Si algo hay común a todos los humanos ello es confundir nuestros deseos con la realidad. Nos hacemos una idea y creemos que se corresponde con lo real. Así nos engañamos una y otra vez pensando que nuestras fantasías, nuestra interpretación de los hechos, nuestra visión de la vida, nuestros pensamientos sobre las cosas son una imagen certera del mundo exterior, que se va a comportar como a nosotros nos gustaría. Eso nos pasa a todos. Pero si ya es grave y penoso para las personas corrientes en su cotidianidad, que tropiezan una y otra vez con la misma piedra porque pensaron que los demás se comportarían como ellos deseaban, mucho peor es que eso le pase a individuos que pretenden ocupar (o que ocupan) un puesto de relevancia política o social.
Vemos ejemplos de esta deformación cada día. Un presidente de gobierno que está convencido de que «España va bien», porque él así lo desea. Un grupo de personas que discrepan en el seno de un partido y automáticamente deciden crear otro pensando que las masas van a seguirlas de manera incondicional. Un líder que se cabrea con sus correligionarios y anuncia a bombo y platillo que se marcha creyendo que basta su sólo nombre para encabezar un nuevo movimiento social. Luego vemos que esos iluminados fracasan estentóreamente porque resulta que han confundido sus deseos con la realidad. Eso le pasó a Miquel Roca y su «Operación Reformista» en 1986; le pasó a Pilar Rahola y Angel Colom con su prematuro PI en 1996; les pasó a Esquerra Unida i Alternativa, (EUiA) grupo del que muchos se preguntan todavía quiénes son; le pasó a Joan Carretero al escindirse de Esquerra Republicana para formar Reagrupament; y les pasará también a los de MES, el partido escindido del PSC y ya veremos en qué acaba toda la movida de Izquierda Unida y el PCE.

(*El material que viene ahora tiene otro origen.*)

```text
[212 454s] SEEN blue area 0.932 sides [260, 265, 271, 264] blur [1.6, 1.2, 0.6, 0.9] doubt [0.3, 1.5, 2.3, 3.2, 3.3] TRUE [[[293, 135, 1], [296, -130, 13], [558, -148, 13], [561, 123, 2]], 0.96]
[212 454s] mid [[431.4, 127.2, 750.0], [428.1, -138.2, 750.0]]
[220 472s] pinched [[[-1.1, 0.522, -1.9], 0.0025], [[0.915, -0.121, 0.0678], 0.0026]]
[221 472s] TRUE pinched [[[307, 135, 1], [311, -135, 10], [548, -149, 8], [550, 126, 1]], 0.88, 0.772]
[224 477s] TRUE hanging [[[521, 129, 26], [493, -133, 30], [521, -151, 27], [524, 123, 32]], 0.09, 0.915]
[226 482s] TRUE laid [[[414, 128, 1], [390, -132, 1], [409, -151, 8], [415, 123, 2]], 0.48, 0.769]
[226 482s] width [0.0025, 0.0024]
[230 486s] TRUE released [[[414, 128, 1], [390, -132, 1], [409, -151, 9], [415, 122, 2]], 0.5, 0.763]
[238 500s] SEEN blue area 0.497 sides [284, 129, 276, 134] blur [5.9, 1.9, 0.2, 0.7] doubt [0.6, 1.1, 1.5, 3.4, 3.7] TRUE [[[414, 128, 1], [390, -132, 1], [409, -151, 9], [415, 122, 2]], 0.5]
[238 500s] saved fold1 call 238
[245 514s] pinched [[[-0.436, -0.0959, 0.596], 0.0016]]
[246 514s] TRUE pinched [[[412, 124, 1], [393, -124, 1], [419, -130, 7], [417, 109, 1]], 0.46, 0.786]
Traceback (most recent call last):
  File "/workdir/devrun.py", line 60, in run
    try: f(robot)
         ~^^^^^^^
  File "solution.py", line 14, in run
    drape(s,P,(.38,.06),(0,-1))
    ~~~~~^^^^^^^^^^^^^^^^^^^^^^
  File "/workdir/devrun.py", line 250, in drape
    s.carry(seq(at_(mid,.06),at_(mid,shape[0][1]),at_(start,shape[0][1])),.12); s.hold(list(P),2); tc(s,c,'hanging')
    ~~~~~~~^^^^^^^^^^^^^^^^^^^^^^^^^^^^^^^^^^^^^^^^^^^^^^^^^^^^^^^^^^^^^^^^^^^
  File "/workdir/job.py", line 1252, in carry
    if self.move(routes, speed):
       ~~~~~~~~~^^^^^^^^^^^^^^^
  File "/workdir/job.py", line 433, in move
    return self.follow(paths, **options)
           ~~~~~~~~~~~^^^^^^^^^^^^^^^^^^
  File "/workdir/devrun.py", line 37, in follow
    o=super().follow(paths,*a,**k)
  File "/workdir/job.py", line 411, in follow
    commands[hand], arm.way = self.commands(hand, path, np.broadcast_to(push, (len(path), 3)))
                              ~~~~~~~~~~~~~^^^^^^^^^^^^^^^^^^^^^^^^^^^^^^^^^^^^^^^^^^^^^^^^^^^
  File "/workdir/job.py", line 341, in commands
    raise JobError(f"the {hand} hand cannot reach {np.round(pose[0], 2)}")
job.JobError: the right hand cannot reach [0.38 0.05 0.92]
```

El resultado es que los partidos políticos -sobre todo los de izquierda- se desintegran y si alguno de ellos tenía opción de ganar, la pierden. Y pierden todos, los que se quedan y los que se van. Y cuando la sociedad está hastiada de ese batiburrillo de luminarias a los que sólo conocen en su casa a la hora de comer, aparece alguien que dice lo que la gente quiere oír y se hace el amo del cotarro, llámese Pablo Iglesias o Carme Forcadell.
Confundir los deseos con la realidad es muy humano, pero reincidir en el error, una y otra vez, es de imbéciles.